RICHMOND, Va. (Legal Newsline) - A federal appeals court has sped up the so-far successful legal challenge of federal health care reform started by Virginia Attorney General Ken Cuccinelli.
Cuccinelli has noted that the issue will ultimately be decided by the U.S. Supreme Court, and the U.S. Court of Appeals for the Fourth Circuit decided Wednesday to expedite proceedings. His case is separate from a 26-state lawsuit challenging President Barack Obama's health care package.
On Dec. 13, U.S. District Judge Henry Hudson granted summary motion to Cuccinelli, ruling that a mandate that requires an individual to purchase health insurance or face a $695 yearly penalty is prohibited by Virginia law.
Oral arguments are scheduled for May, but Cuccinelli is still deciding if he should attempt to skip the Fourth Circuit and take the lawsuit to the U.S. Supreme Court.
"Right now, there is a great deal of uncertainty for states, individuals, and businesses. Major decisions are already being made and money is already being spent to comply with a law that may not be around two years from now. We need this suit resolved as quickly as possible, for the good of our citizens and our economy," Cuccinelli said.
In making his ruling, Hudson mentioned that the final word will rest with the high court.
"A thorough survey of pertinent constitutional case law has yielded no reported decisions from any federal appellate courts extending the Commerce Clause or General Welfare Clause to encompass regulation of a person's decision not to purchae a product, notwithstanding its effect on interstate commerce or role in a global regulatory scheme," Hudson wrote.
"The unchecked expansion of congressional power to the limits suggested by the Minimum Essential Coverage Provision would invide unbridled exercise of federal police powers.
"At its core, this dispute is not simply about regulating the business of insurance -- or crafting a scheme of universal health insurance coverage -- it's about an individual's right to choose to participate."
The mandate does not take effect until 2014. If it is found unconstitutional, it must be determined if it can be severed from the entire law or if the law will be invalidated. Hudson chose to sever the mandate and any directly dependent provisions.
The bill passed in March, and lawsuits came immediately.
The federal government argues that Congress determined the mandate is essential to the law's success.

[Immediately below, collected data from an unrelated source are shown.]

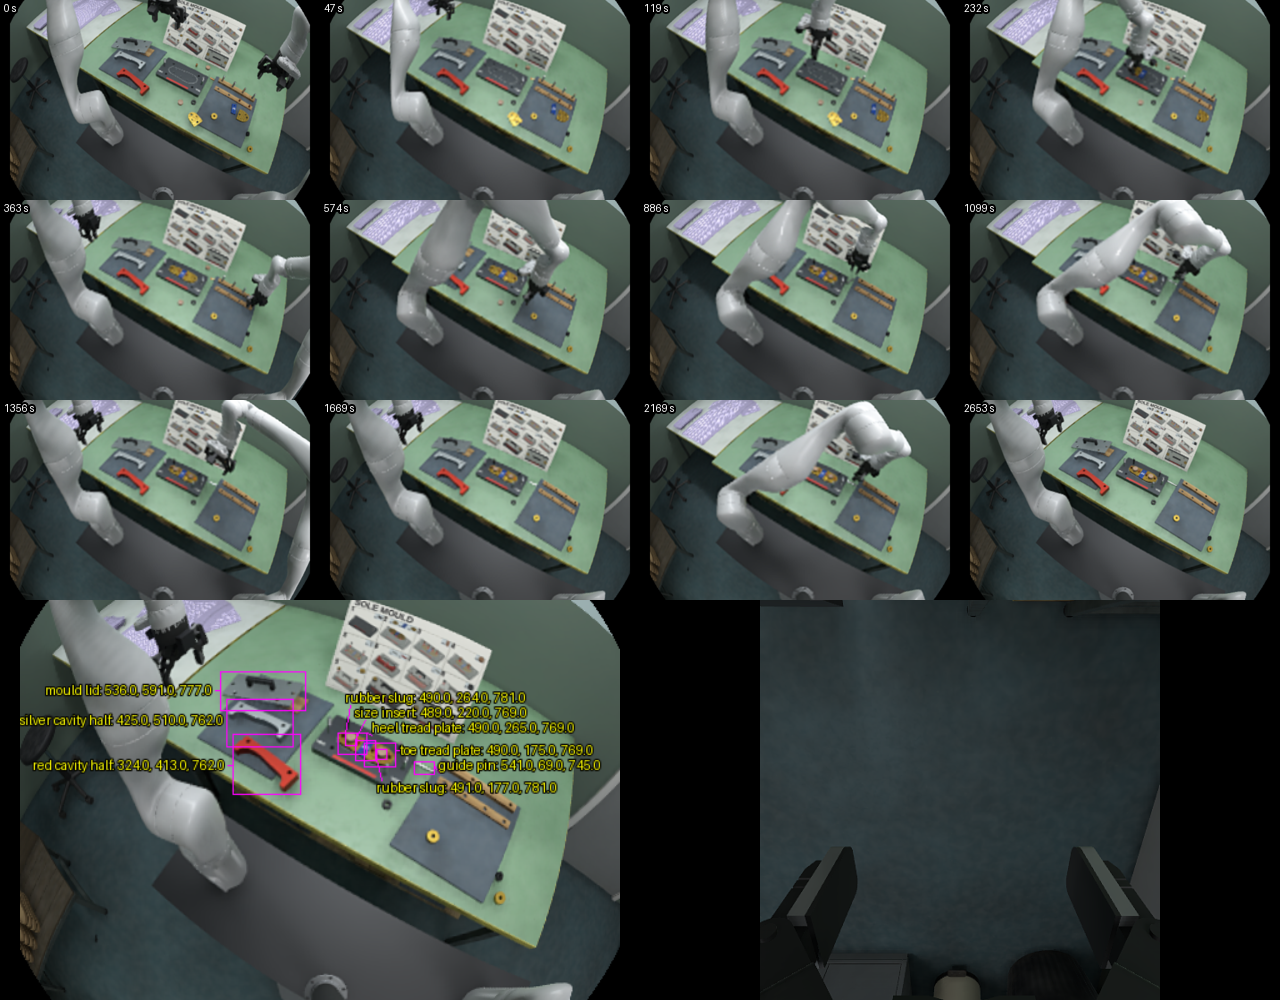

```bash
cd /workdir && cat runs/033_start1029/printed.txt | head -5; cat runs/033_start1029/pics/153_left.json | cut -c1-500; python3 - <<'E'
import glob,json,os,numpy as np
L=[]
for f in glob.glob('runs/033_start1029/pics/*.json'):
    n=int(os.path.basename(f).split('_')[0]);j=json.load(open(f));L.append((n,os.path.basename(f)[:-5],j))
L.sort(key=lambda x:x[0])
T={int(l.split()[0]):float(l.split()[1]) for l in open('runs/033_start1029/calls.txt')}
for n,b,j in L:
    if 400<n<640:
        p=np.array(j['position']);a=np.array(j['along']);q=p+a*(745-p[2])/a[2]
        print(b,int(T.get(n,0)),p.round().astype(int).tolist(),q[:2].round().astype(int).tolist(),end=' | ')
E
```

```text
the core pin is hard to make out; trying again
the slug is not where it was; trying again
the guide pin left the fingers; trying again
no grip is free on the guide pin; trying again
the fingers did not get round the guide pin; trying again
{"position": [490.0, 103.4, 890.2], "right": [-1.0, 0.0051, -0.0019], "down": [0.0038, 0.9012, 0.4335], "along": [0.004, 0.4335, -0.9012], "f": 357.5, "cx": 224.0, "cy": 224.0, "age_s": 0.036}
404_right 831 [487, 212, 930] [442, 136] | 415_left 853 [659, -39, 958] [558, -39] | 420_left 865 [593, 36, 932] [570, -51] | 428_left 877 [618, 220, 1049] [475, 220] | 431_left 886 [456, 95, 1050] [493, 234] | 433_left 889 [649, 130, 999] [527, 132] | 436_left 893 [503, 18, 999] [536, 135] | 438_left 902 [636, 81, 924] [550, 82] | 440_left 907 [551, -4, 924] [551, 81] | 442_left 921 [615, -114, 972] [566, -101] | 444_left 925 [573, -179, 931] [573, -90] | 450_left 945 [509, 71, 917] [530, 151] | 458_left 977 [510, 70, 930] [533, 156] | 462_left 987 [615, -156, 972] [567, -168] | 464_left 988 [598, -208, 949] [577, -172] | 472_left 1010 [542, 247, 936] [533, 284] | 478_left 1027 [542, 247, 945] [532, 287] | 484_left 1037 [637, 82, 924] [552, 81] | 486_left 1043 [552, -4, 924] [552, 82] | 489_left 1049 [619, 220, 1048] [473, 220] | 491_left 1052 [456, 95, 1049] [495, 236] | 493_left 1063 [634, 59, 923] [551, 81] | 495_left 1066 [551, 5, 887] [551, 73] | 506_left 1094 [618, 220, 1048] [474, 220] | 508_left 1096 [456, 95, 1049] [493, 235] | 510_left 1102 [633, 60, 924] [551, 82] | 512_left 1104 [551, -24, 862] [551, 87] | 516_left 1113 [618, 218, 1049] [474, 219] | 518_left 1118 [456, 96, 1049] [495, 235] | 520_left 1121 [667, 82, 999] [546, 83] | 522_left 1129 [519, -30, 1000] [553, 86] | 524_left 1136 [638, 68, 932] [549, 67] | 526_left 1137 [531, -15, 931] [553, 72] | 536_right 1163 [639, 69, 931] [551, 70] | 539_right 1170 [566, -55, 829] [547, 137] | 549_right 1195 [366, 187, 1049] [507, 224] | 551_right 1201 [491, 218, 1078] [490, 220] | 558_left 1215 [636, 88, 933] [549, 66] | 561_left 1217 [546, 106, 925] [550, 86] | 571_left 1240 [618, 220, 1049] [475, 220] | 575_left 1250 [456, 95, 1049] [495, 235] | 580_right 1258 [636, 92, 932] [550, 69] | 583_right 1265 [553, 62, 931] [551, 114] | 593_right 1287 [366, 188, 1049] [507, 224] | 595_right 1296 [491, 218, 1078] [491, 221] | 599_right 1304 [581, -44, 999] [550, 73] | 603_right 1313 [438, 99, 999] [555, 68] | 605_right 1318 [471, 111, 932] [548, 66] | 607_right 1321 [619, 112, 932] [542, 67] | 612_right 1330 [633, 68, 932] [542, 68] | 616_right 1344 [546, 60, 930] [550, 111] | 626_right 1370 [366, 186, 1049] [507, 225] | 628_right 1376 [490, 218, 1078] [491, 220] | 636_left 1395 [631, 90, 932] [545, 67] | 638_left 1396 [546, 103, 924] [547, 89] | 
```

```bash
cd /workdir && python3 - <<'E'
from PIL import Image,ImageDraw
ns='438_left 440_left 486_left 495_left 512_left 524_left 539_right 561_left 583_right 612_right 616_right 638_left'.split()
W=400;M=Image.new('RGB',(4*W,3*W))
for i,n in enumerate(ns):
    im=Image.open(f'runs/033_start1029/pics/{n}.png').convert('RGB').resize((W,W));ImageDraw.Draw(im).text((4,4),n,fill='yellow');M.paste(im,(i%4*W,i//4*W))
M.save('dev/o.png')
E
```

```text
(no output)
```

"That judgment rested on a number of Congressional findings," the Department of Health and Human Services wrote.
"Congress found that, by 'significantly reducing the number of the uninsured, the requirement, together with the other provisions of this Act, will lower health insurance premiums.'
"Conversely, and importantly, Congress also found that, without the minimum coverage provision, the reforms in the Act, such as the ban on denying coverage or charging more based on pre-existing conditions, would amplify existing incentives for individuals to 'wait to purchase health insurance until they needed care,' thereby further shifting costs onto third parties."